In a time where calls for social distancing are the norm, staff at Horace Mann Elementary School have been working to bring students together — virtually, that is. In response to the COVID-19 pandemic, the school started a slew of virtual clubs for students to stay connected with each other during this time apart.
The virtual clubs are hosted through Google Classroom and the activities run the gamut. For those looking to burn off some energy, there’s the Workout Club. Maybe expressing emotion through art is more your child’s thing? If so, there’s an Art Club as well. Or maybe your child just wants to chat with some friends? Well, there’s the Lunch Time Chat Club then.
Chelsea Monahan and Christopher Willey, advisors for the Workout Club, bonded over a shared love of fitness. When staff started creating clubs, the pair began brainstorming how they could share that love of fitness with students.
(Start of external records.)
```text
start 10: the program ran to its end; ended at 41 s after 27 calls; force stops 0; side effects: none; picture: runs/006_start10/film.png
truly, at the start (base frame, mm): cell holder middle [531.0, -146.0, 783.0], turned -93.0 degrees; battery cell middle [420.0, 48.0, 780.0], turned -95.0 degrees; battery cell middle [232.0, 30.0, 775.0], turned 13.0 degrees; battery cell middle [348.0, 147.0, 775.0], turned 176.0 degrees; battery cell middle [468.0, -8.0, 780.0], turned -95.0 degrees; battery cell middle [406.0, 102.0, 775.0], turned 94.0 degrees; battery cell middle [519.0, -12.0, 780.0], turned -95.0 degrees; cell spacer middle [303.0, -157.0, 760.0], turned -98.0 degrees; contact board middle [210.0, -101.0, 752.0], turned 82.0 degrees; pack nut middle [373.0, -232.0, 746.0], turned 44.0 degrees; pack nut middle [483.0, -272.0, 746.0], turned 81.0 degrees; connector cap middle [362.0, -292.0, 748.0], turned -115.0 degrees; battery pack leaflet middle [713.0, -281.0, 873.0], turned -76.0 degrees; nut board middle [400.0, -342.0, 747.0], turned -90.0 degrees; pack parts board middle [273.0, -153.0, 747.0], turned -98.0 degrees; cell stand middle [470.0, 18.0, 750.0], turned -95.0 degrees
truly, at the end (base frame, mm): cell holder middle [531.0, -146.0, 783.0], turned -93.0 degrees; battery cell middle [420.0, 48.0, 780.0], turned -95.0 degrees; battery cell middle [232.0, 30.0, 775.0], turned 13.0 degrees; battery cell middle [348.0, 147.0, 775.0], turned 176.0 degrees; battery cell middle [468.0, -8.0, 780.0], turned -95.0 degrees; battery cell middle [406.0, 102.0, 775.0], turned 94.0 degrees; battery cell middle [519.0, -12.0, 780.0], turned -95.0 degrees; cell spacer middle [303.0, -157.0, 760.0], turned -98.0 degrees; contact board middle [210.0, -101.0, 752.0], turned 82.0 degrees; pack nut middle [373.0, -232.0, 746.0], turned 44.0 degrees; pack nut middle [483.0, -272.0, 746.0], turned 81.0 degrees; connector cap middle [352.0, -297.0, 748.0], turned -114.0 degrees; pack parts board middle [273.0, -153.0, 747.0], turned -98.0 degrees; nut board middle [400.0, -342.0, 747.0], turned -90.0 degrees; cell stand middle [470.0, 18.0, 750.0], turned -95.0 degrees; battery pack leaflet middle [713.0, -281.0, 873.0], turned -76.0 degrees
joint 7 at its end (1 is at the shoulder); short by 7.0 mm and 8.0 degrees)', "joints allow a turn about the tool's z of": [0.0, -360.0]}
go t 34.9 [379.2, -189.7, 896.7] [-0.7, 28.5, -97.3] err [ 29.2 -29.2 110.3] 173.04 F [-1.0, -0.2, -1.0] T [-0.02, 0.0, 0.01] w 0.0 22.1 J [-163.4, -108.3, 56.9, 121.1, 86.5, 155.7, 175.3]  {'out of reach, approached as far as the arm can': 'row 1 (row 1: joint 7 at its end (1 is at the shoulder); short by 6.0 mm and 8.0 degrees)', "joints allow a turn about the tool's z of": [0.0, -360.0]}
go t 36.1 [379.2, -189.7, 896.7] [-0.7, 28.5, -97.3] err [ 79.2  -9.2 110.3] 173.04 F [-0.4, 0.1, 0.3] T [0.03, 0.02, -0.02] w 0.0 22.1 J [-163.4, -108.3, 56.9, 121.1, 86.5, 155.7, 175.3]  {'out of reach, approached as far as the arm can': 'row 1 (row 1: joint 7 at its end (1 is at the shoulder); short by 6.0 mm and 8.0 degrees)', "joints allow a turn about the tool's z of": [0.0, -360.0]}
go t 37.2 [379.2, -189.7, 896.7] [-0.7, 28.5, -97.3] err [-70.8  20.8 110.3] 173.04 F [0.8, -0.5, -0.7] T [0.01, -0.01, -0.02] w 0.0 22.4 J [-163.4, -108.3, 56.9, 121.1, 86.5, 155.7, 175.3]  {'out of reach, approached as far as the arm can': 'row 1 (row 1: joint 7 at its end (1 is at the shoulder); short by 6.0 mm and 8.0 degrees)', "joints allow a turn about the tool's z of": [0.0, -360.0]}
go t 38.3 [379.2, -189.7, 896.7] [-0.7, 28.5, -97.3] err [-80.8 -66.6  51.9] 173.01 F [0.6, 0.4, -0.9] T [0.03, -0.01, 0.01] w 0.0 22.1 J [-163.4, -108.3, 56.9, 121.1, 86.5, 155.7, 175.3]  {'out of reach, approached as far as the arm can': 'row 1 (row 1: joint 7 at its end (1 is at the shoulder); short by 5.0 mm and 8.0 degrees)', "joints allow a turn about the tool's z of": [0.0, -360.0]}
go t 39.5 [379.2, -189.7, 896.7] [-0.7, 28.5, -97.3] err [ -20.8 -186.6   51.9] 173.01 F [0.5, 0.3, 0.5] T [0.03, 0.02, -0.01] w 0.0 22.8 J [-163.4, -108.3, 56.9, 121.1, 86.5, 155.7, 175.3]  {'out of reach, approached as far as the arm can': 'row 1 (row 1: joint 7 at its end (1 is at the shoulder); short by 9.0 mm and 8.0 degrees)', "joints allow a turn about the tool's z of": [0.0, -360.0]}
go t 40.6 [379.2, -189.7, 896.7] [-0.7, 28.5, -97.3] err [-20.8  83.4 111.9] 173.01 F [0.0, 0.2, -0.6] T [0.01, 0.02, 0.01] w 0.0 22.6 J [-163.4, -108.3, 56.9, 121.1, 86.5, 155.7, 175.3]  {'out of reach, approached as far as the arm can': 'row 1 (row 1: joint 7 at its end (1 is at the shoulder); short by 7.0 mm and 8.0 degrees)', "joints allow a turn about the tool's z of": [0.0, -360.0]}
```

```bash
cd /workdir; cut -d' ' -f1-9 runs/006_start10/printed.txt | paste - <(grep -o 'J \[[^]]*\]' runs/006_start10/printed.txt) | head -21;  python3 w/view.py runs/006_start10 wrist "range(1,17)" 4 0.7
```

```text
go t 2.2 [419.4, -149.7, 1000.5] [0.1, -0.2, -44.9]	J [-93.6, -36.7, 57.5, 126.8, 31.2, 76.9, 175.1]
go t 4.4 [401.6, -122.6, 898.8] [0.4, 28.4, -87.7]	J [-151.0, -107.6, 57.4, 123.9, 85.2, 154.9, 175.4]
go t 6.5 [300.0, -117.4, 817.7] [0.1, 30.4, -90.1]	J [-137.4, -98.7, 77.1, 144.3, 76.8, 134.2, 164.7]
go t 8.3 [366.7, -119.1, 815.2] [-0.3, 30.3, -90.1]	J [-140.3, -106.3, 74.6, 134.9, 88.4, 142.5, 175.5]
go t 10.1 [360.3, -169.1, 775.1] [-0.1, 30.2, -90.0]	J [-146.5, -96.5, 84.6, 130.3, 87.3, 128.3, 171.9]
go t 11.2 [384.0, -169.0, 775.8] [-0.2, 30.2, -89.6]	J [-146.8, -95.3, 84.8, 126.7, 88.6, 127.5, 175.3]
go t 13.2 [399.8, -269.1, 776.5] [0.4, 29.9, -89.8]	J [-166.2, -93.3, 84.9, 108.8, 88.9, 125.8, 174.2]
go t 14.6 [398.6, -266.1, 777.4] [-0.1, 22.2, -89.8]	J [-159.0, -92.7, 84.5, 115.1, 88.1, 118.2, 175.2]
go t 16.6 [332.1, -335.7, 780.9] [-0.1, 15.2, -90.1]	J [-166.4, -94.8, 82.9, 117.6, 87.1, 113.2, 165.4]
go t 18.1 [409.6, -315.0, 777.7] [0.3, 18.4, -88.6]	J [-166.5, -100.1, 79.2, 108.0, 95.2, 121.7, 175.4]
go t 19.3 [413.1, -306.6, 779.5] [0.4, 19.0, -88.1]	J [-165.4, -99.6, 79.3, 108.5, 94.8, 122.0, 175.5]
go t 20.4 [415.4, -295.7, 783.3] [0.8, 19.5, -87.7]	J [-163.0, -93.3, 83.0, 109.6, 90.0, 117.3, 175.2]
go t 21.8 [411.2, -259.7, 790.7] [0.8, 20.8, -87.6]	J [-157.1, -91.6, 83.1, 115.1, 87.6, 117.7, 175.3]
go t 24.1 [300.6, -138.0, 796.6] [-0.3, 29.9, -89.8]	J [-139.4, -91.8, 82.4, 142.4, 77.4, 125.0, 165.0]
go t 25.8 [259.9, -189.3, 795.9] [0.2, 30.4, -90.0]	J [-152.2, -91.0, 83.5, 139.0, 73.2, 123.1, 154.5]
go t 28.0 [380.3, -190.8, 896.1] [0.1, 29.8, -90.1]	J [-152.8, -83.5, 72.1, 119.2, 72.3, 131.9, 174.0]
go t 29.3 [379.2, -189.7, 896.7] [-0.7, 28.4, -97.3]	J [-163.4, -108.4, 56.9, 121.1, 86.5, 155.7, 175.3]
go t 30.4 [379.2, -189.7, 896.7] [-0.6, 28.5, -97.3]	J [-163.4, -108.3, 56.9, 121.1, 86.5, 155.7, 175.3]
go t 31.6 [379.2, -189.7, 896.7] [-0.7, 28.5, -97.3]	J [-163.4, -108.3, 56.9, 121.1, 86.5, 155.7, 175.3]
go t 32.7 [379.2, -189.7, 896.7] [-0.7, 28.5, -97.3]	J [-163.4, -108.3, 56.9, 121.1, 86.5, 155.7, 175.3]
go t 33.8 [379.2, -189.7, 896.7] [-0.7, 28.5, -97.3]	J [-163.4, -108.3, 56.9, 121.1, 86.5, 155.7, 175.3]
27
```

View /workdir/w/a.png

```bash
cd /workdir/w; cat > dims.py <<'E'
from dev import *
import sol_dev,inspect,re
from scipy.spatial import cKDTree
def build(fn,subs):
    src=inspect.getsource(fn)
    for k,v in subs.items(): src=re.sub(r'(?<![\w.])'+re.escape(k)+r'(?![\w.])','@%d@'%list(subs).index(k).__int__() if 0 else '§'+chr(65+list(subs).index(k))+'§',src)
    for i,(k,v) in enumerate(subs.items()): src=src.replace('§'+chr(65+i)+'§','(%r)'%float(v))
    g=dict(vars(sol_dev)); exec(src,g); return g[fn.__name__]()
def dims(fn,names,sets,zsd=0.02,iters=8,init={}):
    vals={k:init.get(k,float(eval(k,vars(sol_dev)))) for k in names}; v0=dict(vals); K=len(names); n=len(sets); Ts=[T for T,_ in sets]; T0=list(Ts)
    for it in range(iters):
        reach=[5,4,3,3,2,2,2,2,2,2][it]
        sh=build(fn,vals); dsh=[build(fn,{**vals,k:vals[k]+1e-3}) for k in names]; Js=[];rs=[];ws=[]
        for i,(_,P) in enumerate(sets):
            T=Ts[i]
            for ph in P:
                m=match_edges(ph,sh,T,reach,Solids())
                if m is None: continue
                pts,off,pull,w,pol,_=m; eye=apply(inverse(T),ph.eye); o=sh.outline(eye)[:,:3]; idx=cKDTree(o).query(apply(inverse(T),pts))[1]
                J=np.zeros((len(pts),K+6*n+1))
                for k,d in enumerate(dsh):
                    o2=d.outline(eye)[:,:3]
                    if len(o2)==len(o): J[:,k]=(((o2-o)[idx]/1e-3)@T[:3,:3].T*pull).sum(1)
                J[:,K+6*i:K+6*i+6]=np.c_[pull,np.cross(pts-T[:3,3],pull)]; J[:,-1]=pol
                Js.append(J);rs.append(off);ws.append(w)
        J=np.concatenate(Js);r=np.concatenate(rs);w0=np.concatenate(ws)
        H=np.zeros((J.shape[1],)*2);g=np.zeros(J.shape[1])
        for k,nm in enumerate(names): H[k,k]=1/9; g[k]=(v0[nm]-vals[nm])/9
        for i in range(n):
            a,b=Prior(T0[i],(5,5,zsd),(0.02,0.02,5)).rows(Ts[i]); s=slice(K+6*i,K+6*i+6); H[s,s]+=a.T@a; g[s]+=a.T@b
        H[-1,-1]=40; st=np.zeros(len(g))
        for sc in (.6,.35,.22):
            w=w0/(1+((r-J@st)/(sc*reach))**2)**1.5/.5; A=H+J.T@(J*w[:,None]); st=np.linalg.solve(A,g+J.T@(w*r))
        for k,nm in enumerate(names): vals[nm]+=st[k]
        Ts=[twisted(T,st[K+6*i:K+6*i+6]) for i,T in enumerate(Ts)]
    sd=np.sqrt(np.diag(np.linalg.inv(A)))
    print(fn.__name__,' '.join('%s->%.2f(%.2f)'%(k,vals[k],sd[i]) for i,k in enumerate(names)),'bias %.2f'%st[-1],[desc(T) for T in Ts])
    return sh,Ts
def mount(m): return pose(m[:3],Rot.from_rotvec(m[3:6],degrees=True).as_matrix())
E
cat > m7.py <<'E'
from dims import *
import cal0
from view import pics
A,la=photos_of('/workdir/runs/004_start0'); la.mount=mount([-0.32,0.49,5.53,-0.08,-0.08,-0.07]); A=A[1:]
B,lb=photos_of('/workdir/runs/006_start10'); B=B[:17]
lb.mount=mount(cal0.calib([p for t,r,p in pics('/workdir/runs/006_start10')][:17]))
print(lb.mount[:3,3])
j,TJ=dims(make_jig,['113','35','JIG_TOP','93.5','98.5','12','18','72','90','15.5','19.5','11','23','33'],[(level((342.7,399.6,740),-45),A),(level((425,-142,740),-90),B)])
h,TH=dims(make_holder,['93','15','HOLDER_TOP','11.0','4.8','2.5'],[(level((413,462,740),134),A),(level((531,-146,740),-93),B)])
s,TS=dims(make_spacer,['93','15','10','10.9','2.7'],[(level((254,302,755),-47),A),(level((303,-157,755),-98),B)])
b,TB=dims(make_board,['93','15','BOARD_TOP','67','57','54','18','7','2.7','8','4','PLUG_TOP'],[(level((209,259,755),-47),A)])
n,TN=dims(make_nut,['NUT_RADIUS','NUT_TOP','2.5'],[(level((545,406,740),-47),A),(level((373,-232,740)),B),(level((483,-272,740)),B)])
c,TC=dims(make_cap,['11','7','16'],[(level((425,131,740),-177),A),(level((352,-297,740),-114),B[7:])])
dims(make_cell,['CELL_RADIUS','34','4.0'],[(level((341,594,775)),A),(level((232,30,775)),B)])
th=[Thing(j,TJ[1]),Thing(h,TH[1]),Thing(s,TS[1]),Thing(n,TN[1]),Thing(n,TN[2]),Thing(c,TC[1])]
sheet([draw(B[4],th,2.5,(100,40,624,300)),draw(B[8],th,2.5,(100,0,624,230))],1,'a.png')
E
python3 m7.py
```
“Being cooped up can be difficult,” Willey said. “One of the reasons I stay active is not just physically but mentally. It really does help put you in a good frame of mind.”
The pair hope to encourage students to get outside and stay active. Monahan said they tailor their workouts, so that students don’t have to have any fitness equipment. For instance, one week they asked students to get out a deck of cards and had them draw cards with each suit representing a different move.
From there, students can upload a video of themselves completing the challenge and interact with one another’s videos. Manahan and Willey also organized live workouts via Google Meet.
Humor is yet another outlet Cherry Hill educators are hoping to give students stuck at home. Heather Hayes, who oversees the Joke Club, said her favorite part of the school day has always been the time in between teaching spent joking around with her students. So, she thought why not give students back that opportunity?
Each week, Hayes gives students a punchline, and it’s up to them to come up with the joke. Then, the students can log on to Google Meets and deliver their jokes.
“It’s a time where we’re stepping back from the academic piece of it and can really have our personality come out,” Hayes said.
She said the club has really enabled students to come out of their shells, and she’s considering continuing it in person if/when in-person instruction resumes.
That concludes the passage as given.